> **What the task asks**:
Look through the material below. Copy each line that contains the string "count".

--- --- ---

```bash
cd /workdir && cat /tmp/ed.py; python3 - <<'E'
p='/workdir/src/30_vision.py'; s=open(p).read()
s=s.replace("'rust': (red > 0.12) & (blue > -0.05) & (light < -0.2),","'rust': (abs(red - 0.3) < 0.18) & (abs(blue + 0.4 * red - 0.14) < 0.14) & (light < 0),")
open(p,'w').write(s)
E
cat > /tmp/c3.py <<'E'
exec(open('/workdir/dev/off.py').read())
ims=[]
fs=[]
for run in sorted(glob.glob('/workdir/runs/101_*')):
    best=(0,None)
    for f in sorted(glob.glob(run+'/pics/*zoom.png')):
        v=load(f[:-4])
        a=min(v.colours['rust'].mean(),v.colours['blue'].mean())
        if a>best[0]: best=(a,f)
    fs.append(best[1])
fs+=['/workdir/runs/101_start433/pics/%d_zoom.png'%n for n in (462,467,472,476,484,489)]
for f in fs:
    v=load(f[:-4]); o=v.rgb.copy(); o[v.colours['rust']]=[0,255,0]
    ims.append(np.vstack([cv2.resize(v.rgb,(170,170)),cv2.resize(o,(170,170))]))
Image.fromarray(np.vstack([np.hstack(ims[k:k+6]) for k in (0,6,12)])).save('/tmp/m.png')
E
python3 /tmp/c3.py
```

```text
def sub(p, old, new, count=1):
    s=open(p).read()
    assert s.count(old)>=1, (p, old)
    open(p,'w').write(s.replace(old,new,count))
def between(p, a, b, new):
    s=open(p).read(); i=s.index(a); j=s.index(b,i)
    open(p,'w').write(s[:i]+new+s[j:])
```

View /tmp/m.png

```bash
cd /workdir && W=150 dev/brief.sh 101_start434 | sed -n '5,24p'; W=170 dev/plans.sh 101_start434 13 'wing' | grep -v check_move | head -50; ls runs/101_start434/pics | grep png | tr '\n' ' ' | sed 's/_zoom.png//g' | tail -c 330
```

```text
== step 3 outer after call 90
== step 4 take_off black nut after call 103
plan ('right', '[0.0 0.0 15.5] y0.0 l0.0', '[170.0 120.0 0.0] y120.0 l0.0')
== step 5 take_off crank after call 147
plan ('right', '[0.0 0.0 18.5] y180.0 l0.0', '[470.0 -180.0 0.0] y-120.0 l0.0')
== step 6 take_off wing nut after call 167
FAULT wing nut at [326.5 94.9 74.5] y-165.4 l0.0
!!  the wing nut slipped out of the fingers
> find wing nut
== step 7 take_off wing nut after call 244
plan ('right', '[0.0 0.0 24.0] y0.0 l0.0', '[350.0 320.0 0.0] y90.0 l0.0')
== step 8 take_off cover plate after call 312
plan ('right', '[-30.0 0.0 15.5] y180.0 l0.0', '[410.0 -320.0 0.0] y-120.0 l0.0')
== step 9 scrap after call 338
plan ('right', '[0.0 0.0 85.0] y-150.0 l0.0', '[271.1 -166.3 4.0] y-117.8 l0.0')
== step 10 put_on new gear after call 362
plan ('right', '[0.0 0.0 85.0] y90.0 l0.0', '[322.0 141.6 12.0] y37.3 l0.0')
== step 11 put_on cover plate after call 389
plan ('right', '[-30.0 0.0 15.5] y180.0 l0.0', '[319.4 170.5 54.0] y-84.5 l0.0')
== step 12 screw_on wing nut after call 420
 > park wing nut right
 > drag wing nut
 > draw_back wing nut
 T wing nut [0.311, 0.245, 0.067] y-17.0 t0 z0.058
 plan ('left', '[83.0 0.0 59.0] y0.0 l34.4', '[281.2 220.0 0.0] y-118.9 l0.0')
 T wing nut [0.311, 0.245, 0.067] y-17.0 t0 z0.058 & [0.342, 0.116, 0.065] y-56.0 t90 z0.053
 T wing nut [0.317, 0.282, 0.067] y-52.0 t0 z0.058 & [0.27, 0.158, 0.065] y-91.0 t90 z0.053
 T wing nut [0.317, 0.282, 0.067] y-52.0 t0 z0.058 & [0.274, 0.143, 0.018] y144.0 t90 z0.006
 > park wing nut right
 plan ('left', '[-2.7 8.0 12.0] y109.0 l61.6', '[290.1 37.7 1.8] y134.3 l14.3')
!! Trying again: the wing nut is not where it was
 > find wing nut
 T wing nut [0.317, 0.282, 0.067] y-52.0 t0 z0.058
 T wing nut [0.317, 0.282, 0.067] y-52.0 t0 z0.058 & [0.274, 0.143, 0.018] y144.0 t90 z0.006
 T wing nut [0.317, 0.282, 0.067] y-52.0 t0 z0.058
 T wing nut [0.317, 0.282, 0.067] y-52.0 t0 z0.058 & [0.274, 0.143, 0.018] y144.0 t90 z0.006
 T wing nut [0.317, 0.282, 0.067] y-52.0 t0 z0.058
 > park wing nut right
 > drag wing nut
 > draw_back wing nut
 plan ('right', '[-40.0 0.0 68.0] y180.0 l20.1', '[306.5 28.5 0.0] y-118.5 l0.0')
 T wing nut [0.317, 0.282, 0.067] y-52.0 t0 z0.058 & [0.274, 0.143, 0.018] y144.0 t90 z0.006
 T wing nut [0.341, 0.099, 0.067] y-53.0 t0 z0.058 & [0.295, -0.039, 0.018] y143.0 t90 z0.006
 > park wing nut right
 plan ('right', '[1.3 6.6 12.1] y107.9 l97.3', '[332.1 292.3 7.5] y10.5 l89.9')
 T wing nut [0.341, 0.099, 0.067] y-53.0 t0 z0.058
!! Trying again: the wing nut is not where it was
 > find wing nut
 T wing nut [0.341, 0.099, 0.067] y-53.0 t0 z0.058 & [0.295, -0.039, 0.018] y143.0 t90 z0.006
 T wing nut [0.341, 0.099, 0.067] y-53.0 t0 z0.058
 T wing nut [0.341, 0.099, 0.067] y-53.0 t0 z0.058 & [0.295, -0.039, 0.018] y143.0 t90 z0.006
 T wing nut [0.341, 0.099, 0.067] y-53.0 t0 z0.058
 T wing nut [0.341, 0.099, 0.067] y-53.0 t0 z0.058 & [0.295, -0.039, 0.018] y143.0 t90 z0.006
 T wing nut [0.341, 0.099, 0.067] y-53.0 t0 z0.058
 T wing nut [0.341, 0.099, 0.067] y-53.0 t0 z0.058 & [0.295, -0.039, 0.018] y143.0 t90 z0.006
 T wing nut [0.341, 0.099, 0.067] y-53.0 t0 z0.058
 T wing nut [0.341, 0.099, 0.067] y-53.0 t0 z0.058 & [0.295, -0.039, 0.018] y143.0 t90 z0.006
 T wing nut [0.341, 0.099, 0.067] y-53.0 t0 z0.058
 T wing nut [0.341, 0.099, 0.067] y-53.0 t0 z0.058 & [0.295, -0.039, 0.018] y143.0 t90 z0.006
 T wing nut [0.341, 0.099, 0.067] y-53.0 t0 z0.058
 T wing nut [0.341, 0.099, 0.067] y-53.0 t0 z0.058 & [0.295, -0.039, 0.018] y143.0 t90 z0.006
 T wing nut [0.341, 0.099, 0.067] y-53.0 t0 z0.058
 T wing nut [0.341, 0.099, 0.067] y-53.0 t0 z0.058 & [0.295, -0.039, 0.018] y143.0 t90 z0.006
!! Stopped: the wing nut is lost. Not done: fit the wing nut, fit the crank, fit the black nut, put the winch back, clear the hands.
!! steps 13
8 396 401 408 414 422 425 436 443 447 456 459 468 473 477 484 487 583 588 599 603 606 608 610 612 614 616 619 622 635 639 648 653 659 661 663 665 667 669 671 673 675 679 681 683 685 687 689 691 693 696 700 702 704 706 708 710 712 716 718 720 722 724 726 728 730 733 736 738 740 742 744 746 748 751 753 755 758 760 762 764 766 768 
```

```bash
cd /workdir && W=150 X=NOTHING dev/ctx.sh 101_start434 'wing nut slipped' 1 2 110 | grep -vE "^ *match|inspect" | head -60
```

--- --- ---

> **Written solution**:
def sub(p, old, new, count=1):
    assert s.count(old)>=1, (p, old)
    open(p,'w').write(s.replace(old,new,count))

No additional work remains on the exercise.